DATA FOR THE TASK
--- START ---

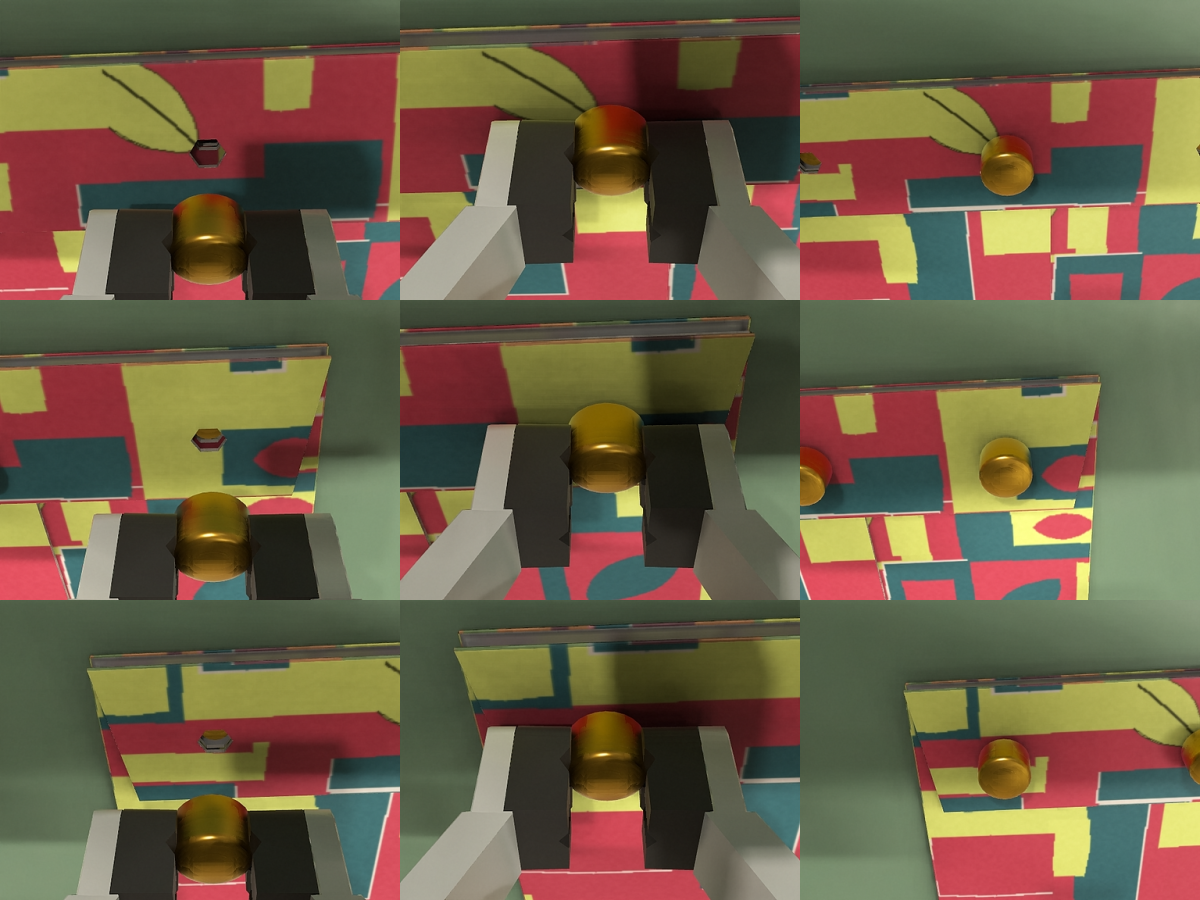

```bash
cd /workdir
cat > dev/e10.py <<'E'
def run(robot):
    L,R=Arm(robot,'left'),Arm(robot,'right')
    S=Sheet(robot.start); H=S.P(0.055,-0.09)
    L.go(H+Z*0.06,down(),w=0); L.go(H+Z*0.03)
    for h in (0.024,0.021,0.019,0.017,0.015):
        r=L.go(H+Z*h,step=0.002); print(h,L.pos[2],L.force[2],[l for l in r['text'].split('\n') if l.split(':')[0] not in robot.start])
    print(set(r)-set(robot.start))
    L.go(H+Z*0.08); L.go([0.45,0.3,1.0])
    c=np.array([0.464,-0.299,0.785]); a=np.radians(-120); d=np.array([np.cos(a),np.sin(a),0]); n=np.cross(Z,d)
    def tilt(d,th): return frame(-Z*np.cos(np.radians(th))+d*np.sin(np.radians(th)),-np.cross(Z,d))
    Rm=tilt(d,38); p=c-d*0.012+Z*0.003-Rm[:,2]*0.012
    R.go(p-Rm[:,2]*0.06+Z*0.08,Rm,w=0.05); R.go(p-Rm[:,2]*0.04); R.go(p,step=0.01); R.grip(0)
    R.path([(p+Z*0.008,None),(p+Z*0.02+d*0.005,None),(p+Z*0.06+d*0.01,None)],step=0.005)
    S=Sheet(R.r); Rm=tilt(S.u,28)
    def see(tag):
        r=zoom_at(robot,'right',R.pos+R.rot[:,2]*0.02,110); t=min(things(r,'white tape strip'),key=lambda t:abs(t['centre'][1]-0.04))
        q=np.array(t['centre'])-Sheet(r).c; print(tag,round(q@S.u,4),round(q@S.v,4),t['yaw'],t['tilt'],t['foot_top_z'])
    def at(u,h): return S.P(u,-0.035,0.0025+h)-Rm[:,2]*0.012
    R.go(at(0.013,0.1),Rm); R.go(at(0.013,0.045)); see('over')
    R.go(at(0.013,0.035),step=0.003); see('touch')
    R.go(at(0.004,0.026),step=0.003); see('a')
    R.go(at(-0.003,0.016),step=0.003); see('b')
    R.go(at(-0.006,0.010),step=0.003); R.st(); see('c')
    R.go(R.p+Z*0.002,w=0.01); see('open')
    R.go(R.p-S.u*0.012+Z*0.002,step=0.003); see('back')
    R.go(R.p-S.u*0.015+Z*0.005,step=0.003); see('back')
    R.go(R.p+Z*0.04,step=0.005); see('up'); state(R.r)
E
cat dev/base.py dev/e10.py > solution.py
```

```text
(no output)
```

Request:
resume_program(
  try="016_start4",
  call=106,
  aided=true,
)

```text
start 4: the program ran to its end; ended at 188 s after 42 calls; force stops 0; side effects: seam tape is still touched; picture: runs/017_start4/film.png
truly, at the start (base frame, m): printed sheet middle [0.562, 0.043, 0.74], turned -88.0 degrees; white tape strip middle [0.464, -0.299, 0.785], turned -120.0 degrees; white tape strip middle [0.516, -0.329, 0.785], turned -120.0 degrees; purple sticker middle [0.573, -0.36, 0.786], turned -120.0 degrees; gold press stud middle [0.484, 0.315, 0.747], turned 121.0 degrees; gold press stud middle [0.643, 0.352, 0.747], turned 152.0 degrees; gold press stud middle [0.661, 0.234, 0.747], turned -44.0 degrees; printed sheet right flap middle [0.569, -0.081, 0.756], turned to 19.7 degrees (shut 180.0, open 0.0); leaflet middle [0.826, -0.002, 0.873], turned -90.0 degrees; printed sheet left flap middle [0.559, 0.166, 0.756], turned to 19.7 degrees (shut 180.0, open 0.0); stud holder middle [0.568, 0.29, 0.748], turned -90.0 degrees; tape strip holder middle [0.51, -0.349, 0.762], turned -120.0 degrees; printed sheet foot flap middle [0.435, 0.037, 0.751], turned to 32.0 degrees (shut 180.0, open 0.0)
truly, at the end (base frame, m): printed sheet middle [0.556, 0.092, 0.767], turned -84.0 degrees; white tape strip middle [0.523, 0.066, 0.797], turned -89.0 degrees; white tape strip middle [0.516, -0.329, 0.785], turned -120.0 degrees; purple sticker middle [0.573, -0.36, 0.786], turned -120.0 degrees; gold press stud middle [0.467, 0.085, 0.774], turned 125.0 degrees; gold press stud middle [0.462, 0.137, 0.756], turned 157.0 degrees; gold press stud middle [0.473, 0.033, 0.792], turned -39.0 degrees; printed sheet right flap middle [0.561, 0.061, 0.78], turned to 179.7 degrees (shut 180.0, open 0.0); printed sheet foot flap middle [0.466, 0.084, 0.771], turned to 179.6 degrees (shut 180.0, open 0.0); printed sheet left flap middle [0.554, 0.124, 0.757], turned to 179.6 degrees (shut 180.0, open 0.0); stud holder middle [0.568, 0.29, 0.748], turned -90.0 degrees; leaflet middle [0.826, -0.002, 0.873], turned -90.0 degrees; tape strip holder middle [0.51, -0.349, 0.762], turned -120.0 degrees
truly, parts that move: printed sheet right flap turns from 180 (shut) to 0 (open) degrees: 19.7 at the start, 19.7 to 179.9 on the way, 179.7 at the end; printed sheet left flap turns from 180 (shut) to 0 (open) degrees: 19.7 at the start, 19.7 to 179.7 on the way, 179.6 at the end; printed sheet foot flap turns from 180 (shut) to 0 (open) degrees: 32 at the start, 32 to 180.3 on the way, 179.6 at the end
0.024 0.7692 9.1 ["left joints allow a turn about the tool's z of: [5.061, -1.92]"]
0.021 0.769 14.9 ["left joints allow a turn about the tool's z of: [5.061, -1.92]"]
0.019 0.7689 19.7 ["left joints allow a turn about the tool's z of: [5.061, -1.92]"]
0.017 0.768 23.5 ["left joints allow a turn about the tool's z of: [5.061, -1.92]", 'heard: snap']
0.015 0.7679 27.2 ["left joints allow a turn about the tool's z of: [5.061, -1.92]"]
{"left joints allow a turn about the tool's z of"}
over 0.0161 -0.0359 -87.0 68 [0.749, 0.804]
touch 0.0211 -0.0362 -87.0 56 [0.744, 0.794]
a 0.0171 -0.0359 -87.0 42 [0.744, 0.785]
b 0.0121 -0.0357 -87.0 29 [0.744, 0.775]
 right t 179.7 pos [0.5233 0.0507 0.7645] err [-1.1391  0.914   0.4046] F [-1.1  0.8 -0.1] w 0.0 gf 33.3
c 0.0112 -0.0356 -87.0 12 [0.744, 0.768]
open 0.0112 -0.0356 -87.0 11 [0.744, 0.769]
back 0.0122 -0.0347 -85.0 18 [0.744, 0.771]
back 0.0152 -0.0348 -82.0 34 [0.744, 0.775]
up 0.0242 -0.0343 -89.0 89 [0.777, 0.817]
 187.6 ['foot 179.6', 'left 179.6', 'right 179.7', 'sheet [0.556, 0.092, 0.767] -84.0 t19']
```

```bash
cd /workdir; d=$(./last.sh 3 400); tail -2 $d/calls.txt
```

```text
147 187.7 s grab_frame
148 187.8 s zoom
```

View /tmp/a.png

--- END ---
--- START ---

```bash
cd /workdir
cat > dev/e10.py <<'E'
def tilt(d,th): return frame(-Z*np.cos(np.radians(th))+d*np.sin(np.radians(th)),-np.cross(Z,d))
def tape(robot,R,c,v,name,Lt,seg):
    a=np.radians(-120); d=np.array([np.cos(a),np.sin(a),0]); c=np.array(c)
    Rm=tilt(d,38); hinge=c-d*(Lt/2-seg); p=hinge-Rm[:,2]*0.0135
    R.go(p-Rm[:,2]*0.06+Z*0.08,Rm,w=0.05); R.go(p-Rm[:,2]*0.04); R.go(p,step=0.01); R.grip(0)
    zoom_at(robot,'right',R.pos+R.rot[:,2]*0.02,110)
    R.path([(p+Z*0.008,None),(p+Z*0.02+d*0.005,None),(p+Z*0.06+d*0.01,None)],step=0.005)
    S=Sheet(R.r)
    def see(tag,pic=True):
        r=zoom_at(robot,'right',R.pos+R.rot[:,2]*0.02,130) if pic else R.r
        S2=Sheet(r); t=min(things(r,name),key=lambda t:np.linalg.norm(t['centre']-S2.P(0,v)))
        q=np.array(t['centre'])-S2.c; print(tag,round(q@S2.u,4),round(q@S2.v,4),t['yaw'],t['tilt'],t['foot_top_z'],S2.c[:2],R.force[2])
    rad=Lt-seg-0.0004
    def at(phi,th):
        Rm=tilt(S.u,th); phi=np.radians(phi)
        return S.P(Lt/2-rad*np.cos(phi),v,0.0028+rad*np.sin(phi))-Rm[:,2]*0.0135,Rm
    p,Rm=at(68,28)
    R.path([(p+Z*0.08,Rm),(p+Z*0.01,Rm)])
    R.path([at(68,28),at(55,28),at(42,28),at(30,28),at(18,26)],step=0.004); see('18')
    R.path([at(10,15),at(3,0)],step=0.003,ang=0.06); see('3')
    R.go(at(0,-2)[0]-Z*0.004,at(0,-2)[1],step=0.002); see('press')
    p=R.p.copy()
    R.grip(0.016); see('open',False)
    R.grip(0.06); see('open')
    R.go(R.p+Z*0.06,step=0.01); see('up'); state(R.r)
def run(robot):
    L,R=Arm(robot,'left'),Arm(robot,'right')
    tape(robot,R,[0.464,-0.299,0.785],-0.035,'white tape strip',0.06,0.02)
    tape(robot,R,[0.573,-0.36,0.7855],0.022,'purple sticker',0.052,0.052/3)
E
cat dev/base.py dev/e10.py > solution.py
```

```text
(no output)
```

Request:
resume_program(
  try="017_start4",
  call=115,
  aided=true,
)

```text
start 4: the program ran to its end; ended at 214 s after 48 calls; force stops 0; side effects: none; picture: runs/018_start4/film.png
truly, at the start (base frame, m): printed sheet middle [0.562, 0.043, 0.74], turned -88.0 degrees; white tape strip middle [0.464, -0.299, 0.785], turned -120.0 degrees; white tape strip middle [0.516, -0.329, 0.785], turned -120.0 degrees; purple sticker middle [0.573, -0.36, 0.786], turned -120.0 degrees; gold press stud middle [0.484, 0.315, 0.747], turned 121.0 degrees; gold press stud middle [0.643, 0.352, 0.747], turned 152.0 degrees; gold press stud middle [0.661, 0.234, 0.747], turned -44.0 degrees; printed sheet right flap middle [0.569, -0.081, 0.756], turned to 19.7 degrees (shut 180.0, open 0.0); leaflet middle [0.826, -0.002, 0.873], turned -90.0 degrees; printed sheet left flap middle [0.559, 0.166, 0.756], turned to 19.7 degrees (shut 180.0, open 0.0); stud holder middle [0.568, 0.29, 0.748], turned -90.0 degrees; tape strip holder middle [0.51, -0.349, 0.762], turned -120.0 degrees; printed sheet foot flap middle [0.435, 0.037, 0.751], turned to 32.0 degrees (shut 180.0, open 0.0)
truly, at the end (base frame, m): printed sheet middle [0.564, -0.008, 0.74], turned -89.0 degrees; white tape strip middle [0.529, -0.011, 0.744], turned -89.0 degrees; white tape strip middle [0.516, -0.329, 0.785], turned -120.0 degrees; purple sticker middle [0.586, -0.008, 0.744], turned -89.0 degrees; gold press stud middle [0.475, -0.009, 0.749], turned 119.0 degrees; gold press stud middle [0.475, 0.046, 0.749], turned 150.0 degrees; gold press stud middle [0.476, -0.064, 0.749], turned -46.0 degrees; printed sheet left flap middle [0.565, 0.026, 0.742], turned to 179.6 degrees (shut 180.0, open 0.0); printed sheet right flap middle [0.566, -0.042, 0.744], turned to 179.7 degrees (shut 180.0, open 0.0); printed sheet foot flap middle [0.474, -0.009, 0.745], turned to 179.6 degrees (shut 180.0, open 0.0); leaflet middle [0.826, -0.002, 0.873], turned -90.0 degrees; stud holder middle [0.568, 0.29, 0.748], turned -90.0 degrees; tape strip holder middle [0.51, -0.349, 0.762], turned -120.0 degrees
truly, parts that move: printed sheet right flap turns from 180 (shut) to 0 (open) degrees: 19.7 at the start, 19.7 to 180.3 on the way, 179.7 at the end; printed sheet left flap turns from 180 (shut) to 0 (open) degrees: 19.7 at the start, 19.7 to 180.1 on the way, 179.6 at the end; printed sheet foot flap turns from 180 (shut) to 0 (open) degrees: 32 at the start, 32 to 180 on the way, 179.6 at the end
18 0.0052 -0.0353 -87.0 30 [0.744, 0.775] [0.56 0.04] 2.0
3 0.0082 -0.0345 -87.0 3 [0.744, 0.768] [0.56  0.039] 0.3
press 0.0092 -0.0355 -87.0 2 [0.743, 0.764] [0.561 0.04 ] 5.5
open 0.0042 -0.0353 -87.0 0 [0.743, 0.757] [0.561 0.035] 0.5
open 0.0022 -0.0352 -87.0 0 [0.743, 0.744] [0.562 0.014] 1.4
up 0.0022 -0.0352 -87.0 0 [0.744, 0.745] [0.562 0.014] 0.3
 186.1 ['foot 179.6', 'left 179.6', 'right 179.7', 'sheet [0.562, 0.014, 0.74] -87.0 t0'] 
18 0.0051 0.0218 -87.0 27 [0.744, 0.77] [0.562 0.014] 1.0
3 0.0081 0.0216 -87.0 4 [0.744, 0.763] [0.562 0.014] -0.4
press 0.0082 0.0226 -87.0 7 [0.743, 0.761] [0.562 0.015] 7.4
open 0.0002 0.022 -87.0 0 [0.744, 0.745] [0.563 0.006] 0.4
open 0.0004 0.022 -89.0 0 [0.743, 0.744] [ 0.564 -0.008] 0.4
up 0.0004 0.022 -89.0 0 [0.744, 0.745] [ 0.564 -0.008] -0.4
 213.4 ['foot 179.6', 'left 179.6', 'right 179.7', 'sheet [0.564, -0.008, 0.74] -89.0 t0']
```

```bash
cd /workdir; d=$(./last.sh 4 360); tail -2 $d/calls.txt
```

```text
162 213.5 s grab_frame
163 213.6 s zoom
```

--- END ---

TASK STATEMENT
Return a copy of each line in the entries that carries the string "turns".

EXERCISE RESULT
truly, parts that move: printed sheet right flap turns from 180 (shut) to 0 (open) degrees: 19.7 at the start, 19.7 to 179.9 on the way, 179.7 at the end; printed sheet left flap turns from 180 (shut) to 0 (open) degrees: 19.7 at the start, 19.7 to 179.7 on the way, 179.6 at the end; printed sheet foot flap turns from 180 (shut) to 0 (open) degrees: 32 at the start, 32 to 180.3 on the way, 179.6 at the end
truly, parts that move: printed sheet right flap turns from 180 (shut) to 0 (open) degrees: 19.7 at the start, 19.7 to 180.3 on the way, 179.7 at the end; printed sheet left flap turns from 180 (shut) to 0 (open) degrees: 19.7 at the start, 19.7 to 180.1 on the way, 179.6 at the end; printed sheet foot flap turns from 180 (shut) to 0 (open) degrees: 32 at the start, 32 to 180 on the way, 179.6 at the end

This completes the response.